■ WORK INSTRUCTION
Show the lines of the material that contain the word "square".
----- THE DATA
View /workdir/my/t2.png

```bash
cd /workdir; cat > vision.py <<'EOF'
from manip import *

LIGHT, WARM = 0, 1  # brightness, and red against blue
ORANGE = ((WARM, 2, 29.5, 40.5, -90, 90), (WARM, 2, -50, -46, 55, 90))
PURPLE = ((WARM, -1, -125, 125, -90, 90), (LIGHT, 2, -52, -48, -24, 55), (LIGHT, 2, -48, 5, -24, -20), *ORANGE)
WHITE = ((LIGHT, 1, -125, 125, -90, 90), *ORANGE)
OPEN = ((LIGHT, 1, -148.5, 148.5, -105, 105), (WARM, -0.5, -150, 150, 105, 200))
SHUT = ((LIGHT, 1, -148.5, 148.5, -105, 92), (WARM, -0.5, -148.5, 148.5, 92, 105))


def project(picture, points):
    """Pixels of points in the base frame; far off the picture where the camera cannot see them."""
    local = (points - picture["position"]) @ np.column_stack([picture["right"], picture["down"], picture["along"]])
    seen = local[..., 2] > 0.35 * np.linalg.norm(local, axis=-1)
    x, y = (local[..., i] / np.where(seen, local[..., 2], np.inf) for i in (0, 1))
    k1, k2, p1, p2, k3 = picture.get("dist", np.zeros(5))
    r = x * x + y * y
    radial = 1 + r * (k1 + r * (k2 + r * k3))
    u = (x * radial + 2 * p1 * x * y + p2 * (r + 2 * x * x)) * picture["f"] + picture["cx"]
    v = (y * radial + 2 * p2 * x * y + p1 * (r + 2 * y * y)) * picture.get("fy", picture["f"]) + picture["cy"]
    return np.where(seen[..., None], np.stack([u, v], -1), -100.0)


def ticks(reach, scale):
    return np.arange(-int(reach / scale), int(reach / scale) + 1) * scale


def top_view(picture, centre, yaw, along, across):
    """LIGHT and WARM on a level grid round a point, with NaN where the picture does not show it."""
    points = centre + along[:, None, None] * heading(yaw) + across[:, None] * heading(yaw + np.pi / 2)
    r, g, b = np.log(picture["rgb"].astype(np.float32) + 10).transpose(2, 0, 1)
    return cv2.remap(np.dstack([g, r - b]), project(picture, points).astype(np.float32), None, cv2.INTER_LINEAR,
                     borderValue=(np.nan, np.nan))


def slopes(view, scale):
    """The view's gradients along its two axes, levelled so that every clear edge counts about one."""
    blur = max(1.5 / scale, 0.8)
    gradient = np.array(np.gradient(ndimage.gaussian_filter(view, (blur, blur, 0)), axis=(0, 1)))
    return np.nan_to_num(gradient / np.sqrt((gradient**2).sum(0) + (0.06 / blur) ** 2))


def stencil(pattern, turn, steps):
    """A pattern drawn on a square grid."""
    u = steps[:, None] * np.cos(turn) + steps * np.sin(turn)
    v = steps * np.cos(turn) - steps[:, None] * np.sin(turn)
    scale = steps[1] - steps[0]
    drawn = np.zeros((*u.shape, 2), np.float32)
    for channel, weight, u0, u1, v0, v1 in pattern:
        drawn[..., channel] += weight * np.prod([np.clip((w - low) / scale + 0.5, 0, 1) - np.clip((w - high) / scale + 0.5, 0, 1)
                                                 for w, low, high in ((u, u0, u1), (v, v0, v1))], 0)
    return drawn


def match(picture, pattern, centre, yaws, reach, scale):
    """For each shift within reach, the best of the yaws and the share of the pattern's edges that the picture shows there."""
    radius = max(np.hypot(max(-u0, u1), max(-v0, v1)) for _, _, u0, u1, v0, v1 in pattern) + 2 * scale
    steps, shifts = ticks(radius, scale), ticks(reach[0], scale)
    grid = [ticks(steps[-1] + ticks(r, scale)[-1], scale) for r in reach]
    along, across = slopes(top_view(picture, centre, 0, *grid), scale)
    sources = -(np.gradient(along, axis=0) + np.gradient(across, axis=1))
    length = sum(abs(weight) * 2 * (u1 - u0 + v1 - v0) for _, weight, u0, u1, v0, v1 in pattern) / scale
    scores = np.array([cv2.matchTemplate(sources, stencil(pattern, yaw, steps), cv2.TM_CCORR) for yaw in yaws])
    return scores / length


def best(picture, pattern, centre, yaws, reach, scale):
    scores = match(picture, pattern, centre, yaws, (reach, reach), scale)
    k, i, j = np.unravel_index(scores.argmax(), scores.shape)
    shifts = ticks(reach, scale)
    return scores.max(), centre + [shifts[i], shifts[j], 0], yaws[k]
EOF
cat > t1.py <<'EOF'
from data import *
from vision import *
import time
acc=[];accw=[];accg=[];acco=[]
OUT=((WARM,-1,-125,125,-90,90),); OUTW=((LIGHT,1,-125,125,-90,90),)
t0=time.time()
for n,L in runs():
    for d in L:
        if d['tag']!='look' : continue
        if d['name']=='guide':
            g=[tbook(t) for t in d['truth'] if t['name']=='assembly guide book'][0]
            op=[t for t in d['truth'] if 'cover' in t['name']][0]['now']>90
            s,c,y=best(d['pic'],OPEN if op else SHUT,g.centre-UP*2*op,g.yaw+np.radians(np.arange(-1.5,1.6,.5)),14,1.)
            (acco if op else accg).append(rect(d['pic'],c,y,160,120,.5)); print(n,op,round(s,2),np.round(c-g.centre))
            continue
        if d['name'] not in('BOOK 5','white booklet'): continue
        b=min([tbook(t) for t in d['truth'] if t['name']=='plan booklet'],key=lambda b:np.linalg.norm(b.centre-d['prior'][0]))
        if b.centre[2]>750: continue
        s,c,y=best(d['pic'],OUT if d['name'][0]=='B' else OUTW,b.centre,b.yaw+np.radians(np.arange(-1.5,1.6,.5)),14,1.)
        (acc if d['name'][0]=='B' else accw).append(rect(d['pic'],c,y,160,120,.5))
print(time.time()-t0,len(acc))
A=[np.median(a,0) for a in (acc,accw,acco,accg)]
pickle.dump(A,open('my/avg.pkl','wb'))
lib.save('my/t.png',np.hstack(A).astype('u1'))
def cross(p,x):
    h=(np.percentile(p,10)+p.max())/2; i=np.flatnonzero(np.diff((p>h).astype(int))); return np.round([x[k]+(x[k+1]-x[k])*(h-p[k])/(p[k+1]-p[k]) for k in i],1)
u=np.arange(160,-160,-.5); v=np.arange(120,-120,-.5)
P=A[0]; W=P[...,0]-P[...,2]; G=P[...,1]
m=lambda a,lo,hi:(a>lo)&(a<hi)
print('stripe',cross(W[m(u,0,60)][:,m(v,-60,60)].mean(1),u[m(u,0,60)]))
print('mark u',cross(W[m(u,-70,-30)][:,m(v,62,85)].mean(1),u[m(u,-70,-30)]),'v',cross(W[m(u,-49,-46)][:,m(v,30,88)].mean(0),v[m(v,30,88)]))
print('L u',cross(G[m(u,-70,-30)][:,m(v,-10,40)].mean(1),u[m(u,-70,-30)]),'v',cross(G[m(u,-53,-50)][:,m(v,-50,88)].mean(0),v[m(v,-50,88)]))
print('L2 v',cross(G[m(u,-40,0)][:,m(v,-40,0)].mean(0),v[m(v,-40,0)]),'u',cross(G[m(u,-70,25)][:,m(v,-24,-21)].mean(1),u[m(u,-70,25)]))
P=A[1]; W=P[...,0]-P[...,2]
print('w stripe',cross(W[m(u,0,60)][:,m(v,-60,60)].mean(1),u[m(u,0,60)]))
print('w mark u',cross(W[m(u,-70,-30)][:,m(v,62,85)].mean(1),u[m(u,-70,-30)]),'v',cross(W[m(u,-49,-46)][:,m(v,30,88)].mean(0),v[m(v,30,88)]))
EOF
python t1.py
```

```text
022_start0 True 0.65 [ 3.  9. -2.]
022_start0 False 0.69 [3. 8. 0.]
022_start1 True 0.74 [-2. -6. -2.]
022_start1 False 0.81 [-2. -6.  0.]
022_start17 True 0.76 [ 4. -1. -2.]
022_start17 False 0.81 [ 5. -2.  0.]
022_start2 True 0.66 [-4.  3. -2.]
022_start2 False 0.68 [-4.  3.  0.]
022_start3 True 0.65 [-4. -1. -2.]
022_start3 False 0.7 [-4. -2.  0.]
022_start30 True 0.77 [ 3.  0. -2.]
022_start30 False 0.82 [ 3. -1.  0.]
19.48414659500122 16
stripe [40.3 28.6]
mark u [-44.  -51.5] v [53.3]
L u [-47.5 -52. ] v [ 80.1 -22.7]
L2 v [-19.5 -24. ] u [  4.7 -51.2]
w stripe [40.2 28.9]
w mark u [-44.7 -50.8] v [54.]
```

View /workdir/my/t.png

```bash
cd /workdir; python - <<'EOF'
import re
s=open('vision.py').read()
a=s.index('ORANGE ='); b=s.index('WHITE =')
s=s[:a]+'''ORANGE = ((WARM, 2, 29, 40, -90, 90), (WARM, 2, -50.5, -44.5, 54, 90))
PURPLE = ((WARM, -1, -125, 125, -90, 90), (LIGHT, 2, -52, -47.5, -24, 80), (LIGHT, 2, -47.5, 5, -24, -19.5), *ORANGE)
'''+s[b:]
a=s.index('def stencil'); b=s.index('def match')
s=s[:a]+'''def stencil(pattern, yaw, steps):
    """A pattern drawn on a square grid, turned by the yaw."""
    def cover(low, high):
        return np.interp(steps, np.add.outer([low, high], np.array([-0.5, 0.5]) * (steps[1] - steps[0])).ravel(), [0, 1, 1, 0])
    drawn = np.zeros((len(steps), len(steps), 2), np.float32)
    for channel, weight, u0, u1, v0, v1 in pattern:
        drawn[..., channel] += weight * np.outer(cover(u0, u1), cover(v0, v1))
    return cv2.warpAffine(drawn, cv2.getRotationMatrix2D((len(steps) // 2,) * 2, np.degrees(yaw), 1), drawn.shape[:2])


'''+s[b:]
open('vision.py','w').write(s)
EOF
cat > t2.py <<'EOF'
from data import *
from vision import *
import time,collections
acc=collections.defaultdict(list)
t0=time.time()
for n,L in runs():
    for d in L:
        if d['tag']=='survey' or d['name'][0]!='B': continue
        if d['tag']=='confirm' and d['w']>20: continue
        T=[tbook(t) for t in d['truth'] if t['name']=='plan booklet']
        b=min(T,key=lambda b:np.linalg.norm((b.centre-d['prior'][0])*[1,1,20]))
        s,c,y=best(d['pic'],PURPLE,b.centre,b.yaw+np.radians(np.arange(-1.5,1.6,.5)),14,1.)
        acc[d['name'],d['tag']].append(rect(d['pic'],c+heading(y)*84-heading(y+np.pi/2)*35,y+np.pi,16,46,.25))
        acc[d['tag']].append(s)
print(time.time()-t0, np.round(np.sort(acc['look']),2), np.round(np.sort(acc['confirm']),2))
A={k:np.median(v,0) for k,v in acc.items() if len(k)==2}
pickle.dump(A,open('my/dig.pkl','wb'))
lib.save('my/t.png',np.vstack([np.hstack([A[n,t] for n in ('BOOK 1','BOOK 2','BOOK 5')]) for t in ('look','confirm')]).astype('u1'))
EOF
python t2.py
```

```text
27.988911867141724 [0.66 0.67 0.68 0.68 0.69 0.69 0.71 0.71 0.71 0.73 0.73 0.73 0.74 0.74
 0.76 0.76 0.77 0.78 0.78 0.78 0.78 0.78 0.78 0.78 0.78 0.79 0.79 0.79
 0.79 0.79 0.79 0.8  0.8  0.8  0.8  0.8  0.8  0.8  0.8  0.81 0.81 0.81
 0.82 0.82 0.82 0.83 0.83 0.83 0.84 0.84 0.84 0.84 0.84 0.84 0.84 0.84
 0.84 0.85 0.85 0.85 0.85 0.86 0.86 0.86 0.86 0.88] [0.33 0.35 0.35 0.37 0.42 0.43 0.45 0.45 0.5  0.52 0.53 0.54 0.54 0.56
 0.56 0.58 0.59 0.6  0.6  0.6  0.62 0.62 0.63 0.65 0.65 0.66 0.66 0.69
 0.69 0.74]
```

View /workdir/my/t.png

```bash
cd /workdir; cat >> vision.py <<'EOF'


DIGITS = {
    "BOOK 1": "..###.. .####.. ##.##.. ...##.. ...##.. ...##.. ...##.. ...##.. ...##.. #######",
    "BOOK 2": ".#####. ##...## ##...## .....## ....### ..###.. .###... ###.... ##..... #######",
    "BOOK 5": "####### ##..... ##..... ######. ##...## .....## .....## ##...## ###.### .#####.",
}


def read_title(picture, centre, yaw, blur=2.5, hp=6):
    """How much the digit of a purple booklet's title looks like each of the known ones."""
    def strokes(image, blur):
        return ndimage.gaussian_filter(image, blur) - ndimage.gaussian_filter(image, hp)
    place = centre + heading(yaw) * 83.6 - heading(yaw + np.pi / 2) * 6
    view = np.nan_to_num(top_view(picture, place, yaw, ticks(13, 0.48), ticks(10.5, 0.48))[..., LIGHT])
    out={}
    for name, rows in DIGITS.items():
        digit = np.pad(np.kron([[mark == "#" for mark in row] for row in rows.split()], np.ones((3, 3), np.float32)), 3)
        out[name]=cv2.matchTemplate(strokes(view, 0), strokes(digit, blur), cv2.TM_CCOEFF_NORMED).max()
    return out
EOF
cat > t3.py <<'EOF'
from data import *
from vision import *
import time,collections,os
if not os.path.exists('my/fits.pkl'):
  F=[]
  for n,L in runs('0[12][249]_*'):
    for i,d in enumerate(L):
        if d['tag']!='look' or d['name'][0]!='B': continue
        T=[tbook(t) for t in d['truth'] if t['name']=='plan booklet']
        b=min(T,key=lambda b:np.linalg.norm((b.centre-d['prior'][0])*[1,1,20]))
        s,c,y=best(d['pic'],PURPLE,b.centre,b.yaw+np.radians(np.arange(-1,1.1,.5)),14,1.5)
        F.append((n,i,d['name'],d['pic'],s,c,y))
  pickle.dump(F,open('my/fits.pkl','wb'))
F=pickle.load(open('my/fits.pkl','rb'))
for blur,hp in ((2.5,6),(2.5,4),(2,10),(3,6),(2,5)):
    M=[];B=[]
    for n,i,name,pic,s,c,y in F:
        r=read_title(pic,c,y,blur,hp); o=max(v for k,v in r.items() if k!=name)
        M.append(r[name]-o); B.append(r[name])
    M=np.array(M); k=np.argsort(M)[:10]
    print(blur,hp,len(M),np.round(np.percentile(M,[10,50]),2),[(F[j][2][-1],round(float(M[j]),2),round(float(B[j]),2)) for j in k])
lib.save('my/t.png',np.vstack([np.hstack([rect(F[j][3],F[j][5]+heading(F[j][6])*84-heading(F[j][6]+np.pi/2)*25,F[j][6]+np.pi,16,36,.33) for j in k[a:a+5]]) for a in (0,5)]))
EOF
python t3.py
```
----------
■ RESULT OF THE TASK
    """A pattern drawn on a square grid."""
    """A pattern drawn on a square grid, turned by the yaw."""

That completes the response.